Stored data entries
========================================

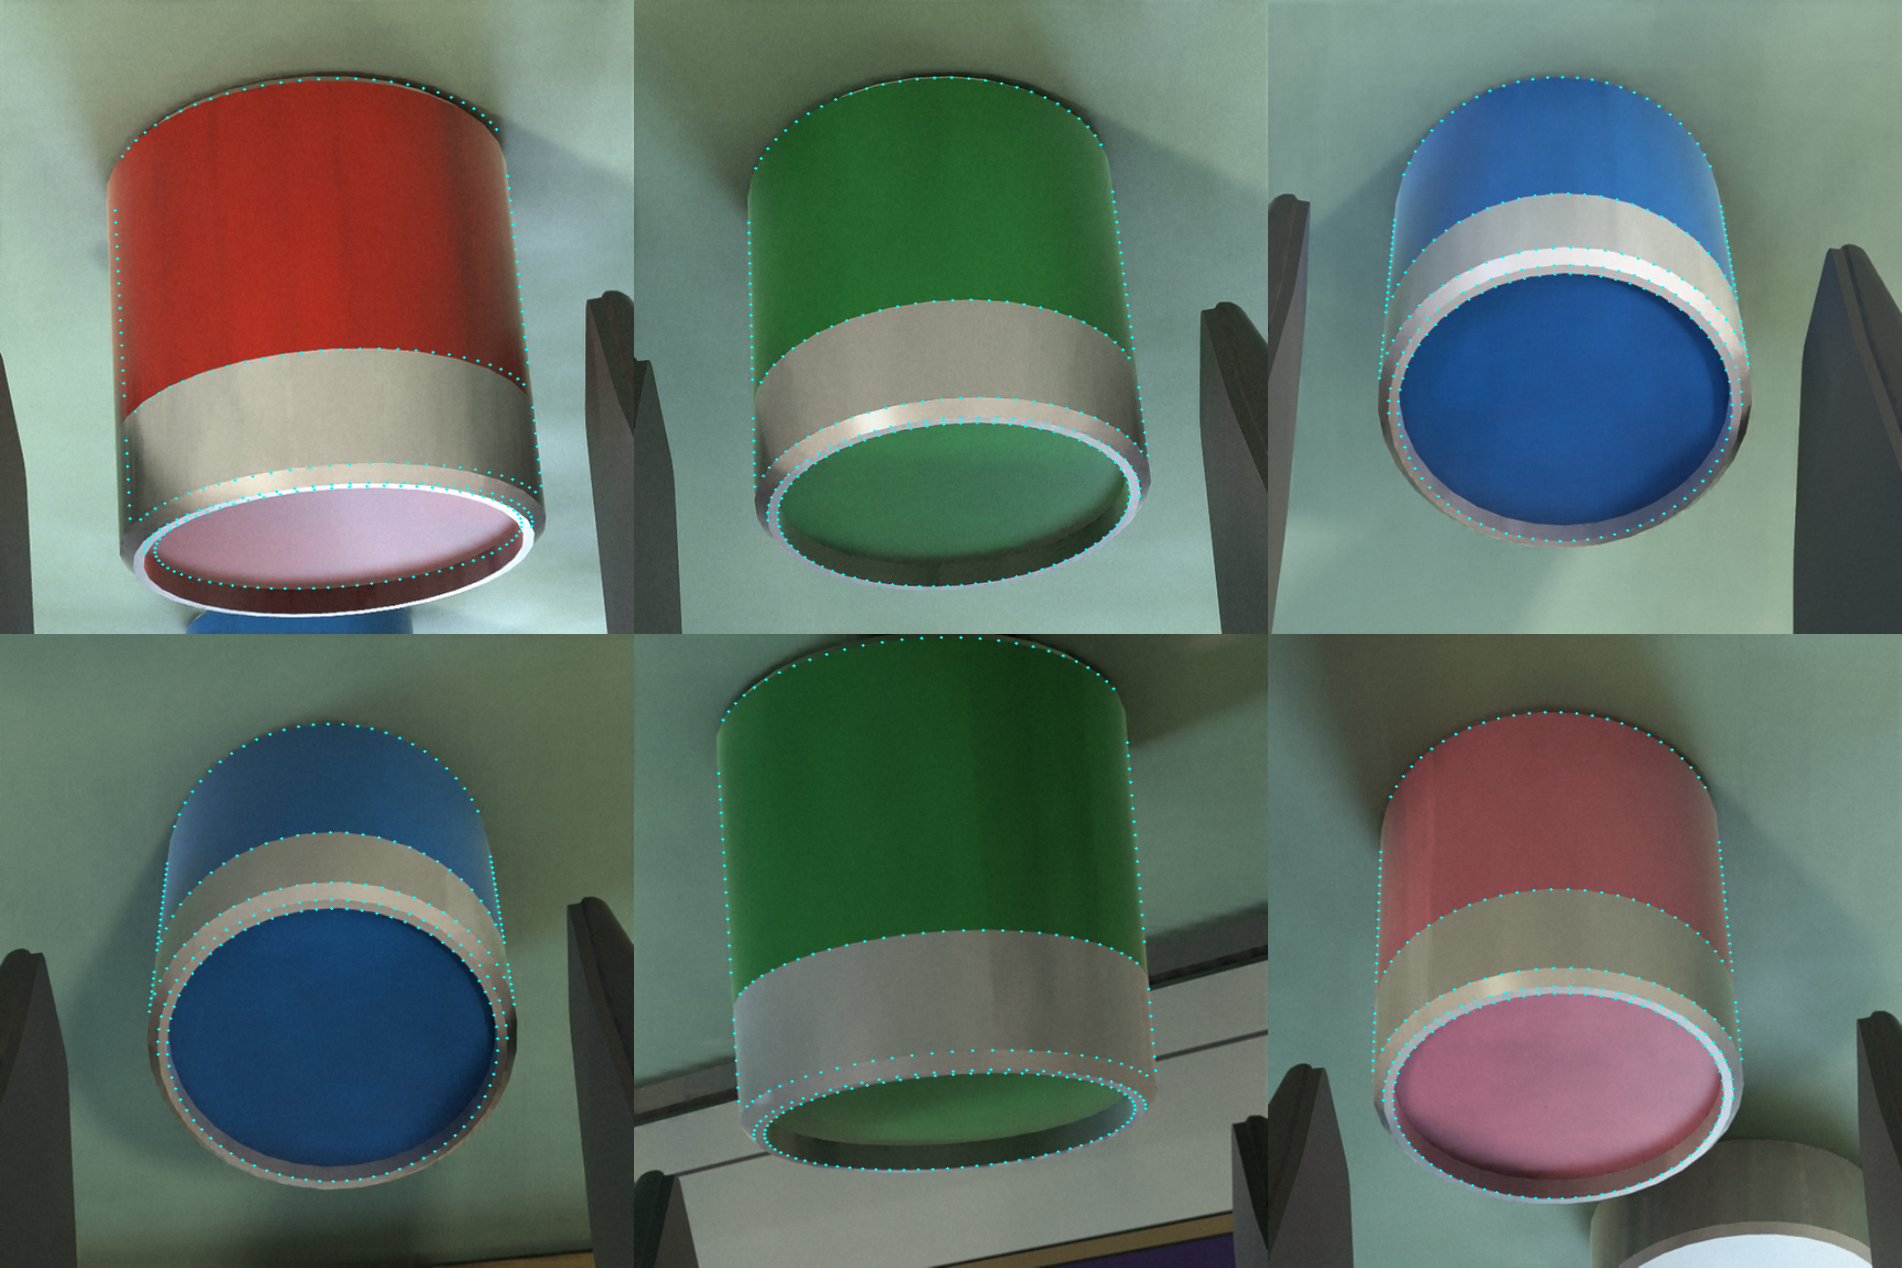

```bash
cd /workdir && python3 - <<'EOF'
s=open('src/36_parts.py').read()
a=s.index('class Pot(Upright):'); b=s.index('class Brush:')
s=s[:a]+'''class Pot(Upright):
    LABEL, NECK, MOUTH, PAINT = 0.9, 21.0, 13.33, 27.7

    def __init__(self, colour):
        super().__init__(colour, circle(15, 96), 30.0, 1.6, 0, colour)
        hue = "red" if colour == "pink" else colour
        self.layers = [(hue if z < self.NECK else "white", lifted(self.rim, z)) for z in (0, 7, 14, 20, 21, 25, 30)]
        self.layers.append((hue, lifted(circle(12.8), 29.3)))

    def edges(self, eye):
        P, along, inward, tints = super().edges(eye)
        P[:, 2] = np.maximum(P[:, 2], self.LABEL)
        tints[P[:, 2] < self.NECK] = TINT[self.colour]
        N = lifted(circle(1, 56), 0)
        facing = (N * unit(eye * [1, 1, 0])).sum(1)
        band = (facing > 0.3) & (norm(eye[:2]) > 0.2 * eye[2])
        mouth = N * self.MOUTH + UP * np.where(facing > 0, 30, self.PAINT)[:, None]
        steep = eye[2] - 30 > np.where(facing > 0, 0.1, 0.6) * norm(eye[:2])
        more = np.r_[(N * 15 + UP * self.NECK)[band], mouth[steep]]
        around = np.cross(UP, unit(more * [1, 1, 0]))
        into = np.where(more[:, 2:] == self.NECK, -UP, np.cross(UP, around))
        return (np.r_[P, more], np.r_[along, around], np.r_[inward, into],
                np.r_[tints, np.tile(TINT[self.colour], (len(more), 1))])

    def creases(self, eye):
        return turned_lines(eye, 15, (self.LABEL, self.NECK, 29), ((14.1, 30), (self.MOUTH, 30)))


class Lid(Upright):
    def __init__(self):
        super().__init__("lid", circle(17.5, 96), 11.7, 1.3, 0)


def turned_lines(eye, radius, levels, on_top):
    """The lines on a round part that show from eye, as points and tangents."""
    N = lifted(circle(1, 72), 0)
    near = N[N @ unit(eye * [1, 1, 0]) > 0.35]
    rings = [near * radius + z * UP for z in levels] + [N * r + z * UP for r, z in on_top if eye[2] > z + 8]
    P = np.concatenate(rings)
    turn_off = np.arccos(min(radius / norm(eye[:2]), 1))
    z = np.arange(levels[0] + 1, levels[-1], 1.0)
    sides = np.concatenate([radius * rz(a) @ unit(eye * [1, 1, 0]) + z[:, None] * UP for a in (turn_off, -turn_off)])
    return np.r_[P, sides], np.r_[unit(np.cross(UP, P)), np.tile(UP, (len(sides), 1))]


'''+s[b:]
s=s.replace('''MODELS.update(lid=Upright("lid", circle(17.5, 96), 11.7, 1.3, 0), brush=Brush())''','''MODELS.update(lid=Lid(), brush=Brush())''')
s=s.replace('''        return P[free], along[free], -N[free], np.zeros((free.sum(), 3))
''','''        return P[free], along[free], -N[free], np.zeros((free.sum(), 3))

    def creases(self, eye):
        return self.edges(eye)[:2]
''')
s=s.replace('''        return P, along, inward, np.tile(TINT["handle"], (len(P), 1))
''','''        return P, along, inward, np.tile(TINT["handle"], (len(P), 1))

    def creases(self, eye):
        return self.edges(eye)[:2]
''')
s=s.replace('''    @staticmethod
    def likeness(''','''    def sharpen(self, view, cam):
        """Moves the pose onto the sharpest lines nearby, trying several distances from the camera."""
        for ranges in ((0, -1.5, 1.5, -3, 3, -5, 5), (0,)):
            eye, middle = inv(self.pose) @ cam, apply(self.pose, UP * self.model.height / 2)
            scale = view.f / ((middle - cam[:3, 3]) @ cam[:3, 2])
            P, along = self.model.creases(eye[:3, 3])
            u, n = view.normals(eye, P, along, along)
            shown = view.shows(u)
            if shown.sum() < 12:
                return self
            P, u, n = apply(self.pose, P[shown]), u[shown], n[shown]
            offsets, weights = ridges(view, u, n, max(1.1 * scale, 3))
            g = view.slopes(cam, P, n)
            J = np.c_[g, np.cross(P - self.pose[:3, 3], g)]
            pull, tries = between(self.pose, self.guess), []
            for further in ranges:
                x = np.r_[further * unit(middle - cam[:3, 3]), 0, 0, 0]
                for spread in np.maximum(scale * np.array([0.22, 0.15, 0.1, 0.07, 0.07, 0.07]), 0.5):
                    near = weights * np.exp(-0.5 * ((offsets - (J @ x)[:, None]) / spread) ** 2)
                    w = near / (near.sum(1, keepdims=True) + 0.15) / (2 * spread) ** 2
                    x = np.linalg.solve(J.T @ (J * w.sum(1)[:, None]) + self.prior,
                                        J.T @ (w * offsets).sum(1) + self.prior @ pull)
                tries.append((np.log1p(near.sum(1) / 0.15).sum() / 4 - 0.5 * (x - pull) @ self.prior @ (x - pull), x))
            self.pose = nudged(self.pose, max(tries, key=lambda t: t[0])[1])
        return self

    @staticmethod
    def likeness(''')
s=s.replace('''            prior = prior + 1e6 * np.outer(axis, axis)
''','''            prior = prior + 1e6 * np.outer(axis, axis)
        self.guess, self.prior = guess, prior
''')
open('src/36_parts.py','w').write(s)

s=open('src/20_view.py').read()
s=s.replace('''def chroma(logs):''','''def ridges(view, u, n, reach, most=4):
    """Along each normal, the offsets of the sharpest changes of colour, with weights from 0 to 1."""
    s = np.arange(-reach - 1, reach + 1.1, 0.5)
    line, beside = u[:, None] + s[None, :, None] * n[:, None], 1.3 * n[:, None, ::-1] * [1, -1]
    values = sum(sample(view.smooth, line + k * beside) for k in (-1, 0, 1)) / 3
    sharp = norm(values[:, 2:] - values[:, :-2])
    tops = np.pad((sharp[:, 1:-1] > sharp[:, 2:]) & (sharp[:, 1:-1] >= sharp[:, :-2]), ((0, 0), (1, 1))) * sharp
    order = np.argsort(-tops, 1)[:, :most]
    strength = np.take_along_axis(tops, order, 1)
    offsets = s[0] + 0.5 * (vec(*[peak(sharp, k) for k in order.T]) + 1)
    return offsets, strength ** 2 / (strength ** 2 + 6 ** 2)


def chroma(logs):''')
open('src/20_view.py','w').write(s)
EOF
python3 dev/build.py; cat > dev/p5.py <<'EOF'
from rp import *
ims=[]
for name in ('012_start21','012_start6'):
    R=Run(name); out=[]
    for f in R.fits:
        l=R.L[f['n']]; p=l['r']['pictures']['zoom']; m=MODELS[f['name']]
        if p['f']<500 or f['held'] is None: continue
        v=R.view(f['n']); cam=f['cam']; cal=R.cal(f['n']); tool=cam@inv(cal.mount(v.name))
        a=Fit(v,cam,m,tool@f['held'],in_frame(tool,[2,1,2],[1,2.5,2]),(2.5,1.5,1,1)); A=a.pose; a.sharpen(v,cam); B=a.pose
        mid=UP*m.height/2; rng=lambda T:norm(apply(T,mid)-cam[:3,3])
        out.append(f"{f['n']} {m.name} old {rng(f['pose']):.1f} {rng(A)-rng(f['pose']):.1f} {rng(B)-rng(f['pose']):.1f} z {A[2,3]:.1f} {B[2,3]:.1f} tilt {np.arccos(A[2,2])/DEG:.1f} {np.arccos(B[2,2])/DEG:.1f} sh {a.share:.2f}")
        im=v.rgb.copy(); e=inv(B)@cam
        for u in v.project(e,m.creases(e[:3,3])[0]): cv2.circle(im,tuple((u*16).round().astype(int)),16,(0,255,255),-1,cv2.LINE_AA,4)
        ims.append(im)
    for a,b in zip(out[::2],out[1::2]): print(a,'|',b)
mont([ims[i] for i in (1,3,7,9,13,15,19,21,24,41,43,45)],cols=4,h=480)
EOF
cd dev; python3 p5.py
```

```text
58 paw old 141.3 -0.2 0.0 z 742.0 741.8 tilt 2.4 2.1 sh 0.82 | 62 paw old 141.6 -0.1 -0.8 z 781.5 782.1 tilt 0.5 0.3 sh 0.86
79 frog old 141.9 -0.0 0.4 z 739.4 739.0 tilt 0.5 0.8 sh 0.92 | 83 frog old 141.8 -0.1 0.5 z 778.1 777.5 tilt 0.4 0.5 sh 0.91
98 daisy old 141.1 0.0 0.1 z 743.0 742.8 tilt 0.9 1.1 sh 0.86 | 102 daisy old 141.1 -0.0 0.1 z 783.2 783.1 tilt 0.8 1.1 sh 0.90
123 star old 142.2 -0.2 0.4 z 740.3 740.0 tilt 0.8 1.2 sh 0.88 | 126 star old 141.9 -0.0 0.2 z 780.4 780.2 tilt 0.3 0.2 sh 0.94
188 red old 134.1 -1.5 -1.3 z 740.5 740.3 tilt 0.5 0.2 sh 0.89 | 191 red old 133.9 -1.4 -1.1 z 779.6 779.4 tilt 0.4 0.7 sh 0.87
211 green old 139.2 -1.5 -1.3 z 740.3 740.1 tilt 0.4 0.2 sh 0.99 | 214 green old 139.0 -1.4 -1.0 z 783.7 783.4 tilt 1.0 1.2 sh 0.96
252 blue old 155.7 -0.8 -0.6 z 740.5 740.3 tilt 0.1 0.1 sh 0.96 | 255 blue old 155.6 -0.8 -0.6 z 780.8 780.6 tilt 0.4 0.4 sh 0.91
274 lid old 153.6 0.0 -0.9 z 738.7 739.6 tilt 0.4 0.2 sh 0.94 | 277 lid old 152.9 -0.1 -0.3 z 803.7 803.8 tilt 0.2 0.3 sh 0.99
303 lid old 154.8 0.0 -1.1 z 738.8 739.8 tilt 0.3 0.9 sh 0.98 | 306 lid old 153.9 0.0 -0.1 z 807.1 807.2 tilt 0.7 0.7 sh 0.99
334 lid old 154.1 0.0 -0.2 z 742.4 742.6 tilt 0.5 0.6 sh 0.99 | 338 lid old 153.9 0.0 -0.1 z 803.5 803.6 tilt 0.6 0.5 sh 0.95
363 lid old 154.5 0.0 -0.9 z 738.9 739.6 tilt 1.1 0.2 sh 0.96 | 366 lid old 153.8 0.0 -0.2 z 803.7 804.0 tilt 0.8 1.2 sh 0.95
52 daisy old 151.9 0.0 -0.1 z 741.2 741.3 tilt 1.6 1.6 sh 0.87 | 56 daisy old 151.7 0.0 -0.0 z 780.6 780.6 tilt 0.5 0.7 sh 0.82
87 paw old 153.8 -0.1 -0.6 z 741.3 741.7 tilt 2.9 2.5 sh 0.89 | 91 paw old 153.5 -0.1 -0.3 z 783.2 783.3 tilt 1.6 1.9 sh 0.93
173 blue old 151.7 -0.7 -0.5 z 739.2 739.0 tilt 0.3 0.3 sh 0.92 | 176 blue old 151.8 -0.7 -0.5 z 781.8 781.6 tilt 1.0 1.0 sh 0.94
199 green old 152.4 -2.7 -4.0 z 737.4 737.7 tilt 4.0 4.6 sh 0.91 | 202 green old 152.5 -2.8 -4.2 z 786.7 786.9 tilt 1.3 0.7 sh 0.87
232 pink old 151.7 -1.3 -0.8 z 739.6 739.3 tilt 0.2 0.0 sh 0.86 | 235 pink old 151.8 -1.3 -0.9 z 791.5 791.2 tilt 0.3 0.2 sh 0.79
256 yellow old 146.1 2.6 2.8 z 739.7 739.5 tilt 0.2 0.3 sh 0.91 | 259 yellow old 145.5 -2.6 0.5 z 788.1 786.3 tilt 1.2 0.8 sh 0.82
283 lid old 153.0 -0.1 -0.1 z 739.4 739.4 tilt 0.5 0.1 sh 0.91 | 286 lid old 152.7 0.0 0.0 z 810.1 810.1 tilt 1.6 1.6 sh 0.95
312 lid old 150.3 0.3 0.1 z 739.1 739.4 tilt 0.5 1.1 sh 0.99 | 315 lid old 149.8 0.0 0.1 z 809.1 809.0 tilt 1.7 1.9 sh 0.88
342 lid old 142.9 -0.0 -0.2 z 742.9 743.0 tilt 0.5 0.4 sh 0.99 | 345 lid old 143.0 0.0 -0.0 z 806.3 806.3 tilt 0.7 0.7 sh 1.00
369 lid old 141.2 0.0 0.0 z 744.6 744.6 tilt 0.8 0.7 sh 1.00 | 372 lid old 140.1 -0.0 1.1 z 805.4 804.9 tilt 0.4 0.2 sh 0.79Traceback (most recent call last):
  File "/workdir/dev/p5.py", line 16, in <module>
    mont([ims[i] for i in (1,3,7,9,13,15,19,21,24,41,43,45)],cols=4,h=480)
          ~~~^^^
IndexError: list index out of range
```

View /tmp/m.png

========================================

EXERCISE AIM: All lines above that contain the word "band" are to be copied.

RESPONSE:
        band = (facing > 0.3) & (norm(eye[:2]) > 0.2 * eye[2])
        more = np.r_[(N * 15 + UP * self.NECK)[band], mouth[steep]]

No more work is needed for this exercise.